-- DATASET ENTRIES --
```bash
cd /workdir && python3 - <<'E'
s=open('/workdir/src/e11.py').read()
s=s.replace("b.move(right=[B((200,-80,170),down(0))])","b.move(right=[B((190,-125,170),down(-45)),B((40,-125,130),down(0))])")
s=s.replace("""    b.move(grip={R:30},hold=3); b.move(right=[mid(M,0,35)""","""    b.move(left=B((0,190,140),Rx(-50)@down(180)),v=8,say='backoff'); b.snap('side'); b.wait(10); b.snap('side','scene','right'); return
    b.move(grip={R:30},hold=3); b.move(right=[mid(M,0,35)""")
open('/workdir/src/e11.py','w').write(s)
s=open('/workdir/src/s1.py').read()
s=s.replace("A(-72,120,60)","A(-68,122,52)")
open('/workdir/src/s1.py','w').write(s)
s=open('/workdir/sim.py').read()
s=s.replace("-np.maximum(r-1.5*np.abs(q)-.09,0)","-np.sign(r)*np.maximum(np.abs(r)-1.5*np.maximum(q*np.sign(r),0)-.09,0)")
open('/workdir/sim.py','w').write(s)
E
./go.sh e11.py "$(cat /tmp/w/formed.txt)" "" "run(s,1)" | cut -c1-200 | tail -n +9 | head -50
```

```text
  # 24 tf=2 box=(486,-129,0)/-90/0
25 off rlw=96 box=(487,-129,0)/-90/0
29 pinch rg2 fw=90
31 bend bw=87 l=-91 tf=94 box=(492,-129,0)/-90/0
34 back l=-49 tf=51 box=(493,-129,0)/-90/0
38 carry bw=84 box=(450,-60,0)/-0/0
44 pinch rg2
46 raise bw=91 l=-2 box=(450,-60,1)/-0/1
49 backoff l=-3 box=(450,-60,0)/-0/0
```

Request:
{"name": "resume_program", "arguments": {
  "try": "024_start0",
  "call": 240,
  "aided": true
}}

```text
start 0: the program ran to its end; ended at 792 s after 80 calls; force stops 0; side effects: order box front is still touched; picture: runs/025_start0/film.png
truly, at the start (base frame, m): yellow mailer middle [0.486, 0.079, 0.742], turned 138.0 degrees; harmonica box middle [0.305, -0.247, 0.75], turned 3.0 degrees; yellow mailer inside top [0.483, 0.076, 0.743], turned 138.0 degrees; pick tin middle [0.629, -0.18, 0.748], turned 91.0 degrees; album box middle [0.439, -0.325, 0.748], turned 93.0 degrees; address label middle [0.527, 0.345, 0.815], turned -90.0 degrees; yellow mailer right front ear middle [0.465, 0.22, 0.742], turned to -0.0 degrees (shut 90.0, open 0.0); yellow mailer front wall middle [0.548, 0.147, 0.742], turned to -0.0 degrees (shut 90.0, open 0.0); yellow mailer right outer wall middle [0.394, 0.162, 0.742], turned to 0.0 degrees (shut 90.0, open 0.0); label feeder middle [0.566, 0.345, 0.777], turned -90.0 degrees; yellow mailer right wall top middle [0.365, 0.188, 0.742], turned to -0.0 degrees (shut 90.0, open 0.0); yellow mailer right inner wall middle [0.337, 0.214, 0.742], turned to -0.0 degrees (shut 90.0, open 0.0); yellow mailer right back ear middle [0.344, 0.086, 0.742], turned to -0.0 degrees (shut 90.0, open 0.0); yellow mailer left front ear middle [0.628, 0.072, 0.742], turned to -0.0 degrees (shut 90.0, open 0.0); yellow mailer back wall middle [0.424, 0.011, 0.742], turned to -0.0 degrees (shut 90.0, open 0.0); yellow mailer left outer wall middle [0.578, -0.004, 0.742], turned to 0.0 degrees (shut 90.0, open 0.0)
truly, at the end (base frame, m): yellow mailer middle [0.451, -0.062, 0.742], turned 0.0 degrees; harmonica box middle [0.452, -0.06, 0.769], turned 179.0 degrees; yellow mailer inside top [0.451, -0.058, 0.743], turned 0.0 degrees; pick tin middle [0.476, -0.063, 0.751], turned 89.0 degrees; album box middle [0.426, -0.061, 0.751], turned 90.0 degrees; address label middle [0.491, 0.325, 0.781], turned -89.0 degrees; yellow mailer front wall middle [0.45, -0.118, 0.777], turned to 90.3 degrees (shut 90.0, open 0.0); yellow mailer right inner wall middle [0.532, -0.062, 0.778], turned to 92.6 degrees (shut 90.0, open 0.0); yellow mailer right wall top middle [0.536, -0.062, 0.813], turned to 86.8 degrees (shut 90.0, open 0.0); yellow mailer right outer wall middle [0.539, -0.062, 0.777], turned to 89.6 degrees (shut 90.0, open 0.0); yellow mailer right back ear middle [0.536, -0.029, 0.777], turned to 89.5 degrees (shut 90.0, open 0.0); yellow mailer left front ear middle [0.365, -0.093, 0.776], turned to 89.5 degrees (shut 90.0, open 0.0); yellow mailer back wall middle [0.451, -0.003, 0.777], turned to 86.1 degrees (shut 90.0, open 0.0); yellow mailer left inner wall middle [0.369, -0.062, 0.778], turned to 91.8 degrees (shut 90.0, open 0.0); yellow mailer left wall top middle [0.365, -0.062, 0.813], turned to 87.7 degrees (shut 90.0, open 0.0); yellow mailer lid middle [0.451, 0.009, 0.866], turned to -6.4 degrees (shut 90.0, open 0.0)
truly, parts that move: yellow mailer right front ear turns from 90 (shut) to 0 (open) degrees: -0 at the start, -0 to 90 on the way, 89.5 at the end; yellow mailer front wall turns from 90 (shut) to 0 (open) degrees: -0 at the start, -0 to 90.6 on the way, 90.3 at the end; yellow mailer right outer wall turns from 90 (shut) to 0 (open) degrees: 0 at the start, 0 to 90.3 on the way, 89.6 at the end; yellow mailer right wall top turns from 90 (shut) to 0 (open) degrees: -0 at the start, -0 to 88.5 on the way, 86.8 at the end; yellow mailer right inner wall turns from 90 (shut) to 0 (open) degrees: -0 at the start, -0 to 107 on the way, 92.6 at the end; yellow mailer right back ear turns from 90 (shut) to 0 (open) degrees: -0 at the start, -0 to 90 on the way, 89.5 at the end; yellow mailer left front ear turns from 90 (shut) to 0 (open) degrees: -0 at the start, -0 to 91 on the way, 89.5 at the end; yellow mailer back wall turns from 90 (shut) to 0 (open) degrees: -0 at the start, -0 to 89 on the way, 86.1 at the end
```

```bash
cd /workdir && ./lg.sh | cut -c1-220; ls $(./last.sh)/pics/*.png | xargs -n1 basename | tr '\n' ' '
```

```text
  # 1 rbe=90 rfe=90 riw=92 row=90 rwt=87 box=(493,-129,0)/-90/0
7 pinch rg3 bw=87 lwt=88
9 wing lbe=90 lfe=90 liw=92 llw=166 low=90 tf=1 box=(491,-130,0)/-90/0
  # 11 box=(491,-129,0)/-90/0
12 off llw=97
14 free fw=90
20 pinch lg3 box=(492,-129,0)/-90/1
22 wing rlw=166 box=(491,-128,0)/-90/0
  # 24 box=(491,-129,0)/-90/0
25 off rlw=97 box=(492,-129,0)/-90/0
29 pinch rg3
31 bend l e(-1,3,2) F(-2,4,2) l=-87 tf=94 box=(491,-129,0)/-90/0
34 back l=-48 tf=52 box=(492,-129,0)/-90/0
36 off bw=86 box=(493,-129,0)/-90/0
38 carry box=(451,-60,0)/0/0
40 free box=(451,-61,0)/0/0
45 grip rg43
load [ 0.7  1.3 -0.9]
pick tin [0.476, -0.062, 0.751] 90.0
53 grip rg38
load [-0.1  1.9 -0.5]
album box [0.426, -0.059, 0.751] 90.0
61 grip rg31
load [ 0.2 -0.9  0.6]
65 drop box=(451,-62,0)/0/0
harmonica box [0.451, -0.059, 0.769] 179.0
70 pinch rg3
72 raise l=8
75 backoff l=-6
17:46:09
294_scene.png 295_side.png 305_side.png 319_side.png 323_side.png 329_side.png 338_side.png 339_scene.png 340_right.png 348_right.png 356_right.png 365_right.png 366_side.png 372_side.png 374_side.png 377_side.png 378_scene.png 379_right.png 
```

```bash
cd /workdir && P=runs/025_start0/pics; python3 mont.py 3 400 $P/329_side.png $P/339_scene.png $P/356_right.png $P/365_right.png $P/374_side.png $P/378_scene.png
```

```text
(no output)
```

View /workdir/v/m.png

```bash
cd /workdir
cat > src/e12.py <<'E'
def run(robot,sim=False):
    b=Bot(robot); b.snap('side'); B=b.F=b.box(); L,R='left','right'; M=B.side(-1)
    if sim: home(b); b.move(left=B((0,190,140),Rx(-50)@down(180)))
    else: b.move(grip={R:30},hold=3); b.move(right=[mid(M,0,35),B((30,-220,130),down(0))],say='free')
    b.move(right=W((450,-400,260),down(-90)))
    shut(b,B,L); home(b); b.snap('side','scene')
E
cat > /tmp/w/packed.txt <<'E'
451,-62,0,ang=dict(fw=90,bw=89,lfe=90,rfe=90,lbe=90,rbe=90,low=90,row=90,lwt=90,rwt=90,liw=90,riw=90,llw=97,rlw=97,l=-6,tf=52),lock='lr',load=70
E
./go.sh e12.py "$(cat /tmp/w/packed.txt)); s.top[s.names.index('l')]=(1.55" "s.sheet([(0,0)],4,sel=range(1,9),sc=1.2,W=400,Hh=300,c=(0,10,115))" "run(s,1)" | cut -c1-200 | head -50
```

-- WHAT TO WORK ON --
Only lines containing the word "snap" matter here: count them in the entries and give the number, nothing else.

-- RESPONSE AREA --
3